Belmont County Auditor Andrew Sutek asked if it would be possible to adjust the percentages to more favor the locals. He pointed out that the increased revenues of the sales tax is offset by cuts in local government and deregulation.
On a separate subject, Sutek also brought up the ad valorem tax on extraction and a desire to see more of those funds going to counties where the extracting is taking place.
Belmont County Commissioner Ginny Favede reiterated that she had supported the severance tax if a portion was coming back to the impacted counties. She questioned the decision to divert a quarter of the allocated 25 percent to the Appalachian Region. She pointed out the expenses incurred by the counties who host the oil and gas industry and help them do business.

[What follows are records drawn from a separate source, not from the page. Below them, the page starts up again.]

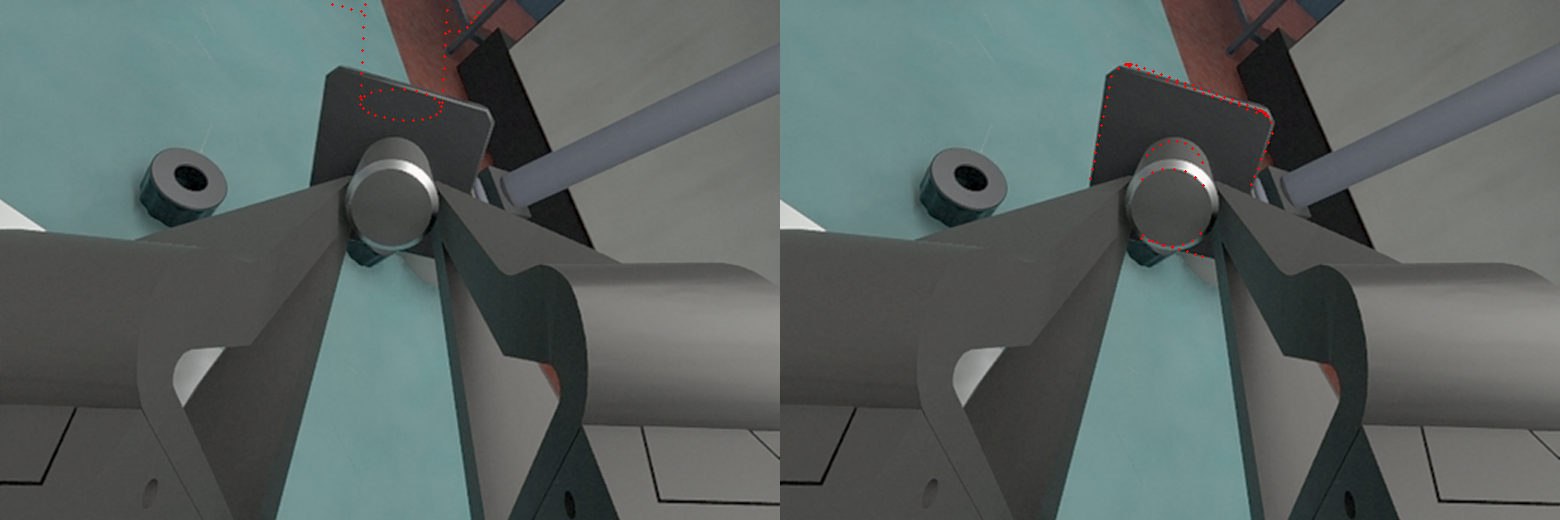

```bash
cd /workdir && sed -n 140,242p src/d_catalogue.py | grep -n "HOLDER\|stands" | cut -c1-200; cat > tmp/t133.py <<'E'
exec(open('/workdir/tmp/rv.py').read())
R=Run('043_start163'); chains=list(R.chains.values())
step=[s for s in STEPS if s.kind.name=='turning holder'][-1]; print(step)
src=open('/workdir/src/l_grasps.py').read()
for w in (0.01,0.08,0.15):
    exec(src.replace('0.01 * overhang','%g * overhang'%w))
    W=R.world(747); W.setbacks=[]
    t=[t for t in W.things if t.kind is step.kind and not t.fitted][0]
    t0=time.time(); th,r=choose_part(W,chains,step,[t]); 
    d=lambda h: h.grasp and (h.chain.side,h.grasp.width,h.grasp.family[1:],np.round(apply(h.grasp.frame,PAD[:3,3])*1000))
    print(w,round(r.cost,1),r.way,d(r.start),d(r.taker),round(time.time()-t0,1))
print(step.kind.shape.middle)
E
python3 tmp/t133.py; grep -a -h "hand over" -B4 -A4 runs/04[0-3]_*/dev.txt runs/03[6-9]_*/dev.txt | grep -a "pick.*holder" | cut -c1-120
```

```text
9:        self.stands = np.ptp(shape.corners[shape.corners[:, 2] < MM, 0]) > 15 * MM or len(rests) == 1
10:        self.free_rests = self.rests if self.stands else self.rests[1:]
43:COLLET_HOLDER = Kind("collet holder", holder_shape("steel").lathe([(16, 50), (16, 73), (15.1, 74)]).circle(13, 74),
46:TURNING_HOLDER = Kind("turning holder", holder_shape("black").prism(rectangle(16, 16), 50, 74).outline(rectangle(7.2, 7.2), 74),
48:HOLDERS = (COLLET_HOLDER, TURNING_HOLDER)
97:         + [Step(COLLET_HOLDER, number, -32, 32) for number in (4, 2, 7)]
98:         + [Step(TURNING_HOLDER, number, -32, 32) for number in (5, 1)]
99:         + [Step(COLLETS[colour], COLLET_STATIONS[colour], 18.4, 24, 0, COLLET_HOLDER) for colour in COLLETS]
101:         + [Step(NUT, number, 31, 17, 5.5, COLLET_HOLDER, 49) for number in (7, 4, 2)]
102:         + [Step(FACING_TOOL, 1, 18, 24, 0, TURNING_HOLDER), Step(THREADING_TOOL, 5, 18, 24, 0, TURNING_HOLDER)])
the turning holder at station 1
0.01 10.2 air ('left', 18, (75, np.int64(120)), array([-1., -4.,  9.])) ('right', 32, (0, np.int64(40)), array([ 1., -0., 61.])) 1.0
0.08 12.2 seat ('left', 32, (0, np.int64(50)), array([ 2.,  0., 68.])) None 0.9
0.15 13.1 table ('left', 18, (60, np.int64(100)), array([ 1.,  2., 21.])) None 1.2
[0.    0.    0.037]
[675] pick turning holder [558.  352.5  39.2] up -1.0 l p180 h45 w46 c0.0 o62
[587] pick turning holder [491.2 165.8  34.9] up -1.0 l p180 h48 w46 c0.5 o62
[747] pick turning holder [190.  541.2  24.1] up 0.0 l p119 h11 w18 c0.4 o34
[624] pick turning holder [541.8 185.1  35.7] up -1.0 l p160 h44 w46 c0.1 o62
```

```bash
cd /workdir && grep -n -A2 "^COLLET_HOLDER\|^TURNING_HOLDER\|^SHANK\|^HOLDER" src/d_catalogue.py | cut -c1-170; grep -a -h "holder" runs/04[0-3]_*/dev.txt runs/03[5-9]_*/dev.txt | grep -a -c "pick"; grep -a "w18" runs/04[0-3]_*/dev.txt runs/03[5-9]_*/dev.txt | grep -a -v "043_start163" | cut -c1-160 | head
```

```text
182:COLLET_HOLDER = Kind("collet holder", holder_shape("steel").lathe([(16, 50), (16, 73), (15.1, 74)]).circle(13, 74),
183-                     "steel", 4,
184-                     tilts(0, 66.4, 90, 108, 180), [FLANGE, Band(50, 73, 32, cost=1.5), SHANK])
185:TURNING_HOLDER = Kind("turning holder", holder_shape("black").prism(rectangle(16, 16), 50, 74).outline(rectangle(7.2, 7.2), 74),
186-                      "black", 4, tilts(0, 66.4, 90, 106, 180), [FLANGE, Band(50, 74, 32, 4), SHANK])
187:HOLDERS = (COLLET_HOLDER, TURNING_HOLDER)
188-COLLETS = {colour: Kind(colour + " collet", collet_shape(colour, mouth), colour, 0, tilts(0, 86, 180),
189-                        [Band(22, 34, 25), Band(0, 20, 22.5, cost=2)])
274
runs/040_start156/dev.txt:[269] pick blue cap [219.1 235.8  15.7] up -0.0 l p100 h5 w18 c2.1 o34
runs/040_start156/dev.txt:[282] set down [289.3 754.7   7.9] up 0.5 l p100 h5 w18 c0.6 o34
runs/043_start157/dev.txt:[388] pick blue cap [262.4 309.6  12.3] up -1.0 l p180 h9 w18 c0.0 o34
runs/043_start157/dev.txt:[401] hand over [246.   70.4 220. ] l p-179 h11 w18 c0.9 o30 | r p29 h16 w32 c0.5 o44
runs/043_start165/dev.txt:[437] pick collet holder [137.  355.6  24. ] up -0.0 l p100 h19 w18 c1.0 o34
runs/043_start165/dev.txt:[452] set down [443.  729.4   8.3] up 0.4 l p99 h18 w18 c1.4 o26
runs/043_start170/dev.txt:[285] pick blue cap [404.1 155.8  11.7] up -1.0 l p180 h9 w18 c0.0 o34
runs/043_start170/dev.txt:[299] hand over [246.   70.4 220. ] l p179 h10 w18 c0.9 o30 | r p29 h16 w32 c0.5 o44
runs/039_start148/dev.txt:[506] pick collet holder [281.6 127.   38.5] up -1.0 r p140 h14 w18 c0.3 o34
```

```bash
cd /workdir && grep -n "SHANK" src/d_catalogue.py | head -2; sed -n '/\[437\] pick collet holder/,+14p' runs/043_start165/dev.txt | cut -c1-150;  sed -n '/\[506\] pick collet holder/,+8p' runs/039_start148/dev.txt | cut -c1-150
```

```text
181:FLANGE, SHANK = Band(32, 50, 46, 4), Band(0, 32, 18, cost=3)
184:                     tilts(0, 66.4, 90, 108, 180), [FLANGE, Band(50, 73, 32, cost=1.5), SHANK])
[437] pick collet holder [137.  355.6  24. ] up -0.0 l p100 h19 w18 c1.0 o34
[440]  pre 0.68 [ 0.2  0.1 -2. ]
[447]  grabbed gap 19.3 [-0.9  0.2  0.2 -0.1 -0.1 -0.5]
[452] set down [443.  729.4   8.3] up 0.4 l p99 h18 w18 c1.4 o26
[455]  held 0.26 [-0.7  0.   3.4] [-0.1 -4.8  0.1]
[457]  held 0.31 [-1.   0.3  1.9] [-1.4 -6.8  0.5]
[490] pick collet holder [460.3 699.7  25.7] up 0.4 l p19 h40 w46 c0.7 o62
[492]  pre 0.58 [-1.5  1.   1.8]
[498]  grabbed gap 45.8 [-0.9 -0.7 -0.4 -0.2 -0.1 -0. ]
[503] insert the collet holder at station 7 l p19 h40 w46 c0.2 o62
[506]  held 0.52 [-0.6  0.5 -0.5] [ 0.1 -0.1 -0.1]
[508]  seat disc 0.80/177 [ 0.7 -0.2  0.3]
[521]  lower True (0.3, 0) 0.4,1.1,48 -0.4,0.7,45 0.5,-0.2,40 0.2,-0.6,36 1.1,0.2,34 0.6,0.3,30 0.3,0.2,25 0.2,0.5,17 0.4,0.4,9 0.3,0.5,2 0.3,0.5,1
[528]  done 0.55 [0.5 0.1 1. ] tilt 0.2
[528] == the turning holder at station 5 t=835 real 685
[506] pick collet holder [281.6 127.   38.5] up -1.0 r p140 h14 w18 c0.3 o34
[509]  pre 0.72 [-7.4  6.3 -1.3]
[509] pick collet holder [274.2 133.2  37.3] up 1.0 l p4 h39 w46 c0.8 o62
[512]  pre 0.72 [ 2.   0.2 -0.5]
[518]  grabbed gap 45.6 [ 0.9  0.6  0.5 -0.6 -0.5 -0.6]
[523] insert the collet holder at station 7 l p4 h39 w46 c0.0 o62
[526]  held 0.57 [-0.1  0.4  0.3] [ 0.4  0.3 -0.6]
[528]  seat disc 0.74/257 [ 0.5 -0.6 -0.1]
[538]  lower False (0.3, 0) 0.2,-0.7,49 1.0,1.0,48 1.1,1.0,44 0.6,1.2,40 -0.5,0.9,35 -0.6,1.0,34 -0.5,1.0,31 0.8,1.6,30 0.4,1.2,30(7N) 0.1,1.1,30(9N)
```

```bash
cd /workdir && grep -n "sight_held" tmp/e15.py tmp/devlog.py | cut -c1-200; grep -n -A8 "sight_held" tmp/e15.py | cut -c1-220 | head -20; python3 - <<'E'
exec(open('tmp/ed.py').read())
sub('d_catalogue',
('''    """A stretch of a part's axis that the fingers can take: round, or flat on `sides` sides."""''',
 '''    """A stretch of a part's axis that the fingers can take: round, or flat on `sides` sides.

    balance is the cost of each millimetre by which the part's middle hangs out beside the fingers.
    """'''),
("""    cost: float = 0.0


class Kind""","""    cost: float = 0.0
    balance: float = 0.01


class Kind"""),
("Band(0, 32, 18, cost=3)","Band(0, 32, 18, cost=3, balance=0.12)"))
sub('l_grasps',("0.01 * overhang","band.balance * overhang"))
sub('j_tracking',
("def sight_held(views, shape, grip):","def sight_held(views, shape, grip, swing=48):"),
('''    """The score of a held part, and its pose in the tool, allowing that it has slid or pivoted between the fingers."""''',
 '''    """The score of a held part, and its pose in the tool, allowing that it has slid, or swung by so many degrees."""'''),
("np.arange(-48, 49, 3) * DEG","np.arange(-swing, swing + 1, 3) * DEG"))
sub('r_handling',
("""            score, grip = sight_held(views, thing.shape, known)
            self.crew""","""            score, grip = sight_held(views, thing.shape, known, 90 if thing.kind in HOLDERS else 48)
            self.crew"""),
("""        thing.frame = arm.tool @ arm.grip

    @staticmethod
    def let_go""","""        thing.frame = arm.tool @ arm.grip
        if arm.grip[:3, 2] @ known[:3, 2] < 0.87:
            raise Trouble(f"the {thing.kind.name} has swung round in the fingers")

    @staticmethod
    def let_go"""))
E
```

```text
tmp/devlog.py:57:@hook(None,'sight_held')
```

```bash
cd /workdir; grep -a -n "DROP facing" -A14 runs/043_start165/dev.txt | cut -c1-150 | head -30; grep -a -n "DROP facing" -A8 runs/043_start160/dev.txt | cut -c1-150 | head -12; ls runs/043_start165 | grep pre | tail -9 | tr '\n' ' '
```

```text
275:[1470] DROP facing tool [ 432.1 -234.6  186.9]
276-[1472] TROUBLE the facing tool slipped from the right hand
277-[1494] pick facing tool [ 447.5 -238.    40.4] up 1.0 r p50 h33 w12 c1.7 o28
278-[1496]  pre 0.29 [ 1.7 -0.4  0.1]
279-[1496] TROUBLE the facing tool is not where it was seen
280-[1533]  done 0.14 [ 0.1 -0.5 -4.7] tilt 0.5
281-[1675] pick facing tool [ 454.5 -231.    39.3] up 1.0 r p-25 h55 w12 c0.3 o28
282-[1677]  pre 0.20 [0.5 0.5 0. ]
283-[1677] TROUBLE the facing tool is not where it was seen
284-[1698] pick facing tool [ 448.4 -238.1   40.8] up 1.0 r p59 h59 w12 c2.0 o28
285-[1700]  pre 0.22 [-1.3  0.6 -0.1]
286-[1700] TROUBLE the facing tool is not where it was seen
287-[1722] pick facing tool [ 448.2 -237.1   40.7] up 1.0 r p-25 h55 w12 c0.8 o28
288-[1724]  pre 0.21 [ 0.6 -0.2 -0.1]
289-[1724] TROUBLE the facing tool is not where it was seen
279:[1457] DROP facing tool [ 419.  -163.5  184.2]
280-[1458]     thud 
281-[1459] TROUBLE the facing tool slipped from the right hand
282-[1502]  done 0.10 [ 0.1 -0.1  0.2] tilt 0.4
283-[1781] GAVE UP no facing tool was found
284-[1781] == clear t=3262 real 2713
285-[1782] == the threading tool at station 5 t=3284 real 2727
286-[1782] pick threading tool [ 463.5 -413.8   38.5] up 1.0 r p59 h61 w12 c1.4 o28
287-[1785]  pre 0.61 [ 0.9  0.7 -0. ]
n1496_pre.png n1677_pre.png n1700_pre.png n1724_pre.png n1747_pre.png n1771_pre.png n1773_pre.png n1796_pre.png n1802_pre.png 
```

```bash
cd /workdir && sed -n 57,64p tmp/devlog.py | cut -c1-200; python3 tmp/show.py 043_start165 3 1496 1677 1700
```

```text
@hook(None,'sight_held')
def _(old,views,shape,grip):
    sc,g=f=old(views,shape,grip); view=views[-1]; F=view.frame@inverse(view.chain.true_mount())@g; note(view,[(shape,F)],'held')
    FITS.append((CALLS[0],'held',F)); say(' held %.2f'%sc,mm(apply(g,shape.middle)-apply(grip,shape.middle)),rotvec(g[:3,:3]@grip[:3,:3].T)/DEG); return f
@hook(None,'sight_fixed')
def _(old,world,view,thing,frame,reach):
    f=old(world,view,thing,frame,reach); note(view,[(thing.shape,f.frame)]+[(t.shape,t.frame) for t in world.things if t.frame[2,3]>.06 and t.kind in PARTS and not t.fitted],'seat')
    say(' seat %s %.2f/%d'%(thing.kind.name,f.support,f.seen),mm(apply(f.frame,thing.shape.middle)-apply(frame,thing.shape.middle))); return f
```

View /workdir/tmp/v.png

“It is costing us money to host this industry,” she said, pointing out the material, electric and utility expenses, the workload on the recorder’s office, the engineer’s office, new equipment at the probate court, and security needs. “My general fund hasn’t changed in two years, but my costs are increasing.”
Bethel added that if the percentages of local allotments are not open to change, he said there should be no restrictions on the use of the 75 percent that is sent back to the counties.
“All of us here know our counties better than the state knows our counties and how that money should be spent within our counties,” he said.
Padgett said the funds would probably not go directly to the county. She said an independent board with local participation would establish a system of allocation, but would not itself be responsible for individual allocations.
Bethel voiced concerns that even the most impacted counties would compete for the funds.
“You’re going to have a free for all,” said Sutek.
“If it is no directly coming back to the counties and the county commissioners, I would be against a severance tax,” Favede said.
Larry Long, executive director of the County Commissioner Association in Columbus, said their support of the severance tax increase is contingent on the money that is coming back to local governments being run through the counties, not through an undefined state process.
“The 25 percent of the money that would come locally, instead of going to local development districts and port authorities, should come to each board of county commissioners,” he said. “Each board of county commissioner would then determine priorities in their county in terms of not only the county government, but municipalities and townships and schools and county engineer and recorders offices.”
“I’m not against an income tax cut, but I hate to see it on the backs of 12 or 15 counties,” said Commissioner Carl Davis, Monroe County. “I’m not going to be happy with anything less than 50 percent, I’ll tell you the truth, and with some local control. More so than what we’re hearing right now.”
Favede pointed out the local impact of the state level cuts, adding that it was difficult to consider long term plans and legacies when facing urgent needs for infrastructure repairs and maintenance. She recounted instances where communities have had to turn off their street lights at night, to the hazard of elderly drivers and young pedestrians.
“I have unsafe communities as a result of those cuts,” she said, noting the county’s $25 million debt and the annual struggle to come up with the minimum bond payment. “Having that money come back to the counties and allowing us to use it in the way that we think is best allows us to keep our heads above water.”
She added that it might be more efficient to place the 25 percent directly back into the counties general funds.
“It’s our mineral resources coming out of our land,” she said. “I just am a little offended that we’re not trusted to take care of money. We’re fiduciary agents of the county general fund.”
She noted there were too many unknowns.
“You want us to support something blindly,” she said. “Without knowing those details then I am opposed to a severance tax.”
She added that her county could benefit from refusing the severance tax and instead working with the oil and gas companies who will benefit them directly.